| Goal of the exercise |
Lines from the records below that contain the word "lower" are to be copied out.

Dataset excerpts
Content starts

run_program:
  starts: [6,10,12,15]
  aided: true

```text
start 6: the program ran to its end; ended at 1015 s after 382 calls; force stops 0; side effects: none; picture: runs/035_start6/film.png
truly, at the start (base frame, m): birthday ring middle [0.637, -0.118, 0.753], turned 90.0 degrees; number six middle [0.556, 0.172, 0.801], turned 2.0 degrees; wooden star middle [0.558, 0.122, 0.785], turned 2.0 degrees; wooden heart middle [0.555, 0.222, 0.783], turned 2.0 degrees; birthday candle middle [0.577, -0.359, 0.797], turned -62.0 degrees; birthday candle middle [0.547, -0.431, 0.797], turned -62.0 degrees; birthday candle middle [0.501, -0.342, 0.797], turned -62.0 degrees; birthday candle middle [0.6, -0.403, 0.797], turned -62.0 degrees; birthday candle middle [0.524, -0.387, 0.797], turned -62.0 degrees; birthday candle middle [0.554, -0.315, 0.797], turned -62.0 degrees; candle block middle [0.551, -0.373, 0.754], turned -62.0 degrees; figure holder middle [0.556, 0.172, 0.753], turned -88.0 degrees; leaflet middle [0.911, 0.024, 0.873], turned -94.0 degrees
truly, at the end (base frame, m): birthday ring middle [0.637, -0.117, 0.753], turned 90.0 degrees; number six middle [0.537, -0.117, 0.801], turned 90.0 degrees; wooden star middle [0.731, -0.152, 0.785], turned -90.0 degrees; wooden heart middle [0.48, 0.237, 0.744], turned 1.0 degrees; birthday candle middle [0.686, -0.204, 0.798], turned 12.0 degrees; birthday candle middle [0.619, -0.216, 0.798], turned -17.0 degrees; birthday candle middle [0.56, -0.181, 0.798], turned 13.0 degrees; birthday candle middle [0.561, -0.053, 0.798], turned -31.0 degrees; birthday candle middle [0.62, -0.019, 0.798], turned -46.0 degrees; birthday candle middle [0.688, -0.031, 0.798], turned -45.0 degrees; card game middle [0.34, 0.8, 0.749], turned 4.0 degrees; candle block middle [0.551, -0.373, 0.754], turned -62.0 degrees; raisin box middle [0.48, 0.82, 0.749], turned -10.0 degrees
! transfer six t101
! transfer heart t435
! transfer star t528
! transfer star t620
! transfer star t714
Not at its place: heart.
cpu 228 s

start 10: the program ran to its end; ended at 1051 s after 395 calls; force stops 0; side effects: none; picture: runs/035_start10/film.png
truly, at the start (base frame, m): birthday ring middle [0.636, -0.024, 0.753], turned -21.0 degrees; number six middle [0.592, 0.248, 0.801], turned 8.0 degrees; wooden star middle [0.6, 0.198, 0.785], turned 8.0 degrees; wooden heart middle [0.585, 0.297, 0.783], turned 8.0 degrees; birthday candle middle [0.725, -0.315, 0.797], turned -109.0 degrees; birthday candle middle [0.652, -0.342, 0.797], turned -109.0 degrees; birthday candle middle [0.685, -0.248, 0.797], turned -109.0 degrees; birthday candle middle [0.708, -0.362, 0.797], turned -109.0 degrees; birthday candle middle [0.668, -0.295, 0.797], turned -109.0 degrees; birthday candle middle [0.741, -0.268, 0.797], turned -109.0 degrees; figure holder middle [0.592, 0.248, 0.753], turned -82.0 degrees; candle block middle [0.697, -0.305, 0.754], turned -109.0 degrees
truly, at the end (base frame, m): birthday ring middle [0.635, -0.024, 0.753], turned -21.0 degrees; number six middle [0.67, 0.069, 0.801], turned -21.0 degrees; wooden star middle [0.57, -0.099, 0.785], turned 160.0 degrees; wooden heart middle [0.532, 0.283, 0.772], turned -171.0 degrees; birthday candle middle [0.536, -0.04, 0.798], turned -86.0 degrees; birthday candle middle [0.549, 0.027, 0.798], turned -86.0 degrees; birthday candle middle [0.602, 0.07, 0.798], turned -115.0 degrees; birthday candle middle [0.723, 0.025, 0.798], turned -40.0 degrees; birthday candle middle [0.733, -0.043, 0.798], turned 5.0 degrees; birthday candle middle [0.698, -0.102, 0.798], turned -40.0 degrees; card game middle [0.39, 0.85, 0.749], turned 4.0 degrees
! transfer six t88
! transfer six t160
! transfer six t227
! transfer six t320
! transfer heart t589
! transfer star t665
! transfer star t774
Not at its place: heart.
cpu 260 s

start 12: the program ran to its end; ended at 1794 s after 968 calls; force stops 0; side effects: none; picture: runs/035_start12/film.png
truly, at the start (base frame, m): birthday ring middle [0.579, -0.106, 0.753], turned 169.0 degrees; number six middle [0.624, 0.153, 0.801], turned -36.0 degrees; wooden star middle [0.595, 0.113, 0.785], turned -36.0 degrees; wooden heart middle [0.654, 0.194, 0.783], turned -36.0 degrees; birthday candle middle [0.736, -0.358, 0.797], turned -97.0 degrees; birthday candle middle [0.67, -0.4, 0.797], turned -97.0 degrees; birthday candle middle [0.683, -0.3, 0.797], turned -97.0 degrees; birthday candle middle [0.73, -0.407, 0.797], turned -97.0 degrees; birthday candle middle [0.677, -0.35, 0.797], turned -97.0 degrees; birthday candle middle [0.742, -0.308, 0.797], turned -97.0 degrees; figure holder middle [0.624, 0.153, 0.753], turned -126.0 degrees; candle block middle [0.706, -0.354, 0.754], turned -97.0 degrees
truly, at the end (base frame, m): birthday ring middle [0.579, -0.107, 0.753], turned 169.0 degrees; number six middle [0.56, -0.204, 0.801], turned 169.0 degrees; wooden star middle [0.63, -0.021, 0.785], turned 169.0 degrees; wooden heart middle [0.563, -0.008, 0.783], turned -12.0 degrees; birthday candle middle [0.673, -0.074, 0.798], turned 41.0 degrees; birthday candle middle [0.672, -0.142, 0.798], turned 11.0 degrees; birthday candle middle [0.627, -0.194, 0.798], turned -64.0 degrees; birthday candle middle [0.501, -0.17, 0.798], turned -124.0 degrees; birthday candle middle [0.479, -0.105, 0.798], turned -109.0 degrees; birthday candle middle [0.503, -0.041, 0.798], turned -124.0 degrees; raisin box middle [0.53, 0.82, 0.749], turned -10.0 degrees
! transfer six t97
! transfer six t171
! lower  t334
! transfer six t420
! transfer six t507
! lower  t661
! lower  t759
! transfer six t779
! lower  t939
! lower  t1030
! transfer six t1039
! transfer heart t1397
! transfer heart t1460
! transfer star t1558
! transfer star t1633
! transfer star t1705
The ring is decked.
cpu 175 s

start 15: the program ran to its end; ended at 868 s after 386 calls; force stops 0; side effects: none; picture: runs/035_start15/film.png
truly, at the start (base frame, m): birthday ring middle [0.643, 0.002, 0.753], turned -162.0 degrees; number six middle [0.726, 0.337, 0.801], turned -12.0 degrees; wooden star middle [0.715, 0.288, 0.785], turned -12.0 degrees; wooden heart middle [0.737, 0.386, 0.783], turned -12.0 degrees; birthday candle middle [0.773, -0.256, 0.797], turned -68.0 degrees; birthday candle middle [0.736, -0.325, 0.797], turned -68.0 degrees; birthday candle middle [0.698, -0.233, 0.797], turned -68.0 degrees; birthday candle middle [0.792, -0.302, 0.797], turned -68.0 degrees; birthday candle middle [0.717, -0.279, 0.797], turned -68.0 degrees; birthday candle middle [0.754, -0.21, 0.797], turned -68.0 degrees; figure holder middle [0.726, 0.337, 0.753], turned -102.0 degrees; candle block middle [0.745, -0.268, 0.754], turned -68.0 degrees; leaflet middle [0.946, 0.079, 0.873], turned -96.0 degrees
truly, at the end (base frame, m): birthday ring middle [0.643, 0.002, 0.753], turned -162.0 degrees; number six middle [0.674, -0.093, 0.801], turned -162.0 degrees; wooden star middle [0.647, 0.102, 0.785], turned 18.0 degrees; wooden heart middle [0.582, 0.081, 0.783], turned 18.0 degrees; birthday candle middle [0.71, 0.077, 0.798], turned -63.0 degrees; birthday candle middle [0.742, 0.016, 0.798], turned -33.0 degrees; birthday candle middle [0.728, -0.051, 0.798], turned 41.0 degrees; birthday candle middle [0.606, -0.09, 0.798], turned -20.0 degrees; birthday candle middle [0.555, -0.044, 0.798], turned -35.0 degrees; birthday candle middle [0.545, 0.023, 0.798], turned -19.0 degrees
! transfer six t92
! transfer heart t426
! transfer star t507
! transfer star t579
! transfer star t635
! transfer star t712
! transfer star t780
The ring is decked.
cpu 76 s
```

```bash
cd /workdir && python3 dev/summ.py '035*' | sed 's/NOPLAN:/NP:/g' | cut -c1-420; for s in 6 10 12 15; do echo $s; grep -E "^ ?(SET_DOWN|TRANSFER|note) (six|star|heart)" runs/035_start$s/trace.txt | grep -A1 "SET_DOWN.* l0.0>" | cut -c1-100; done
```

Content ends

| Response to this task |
! lower  t334
! lower  t661
! lower  t759
! lower  t939
! lower  t1030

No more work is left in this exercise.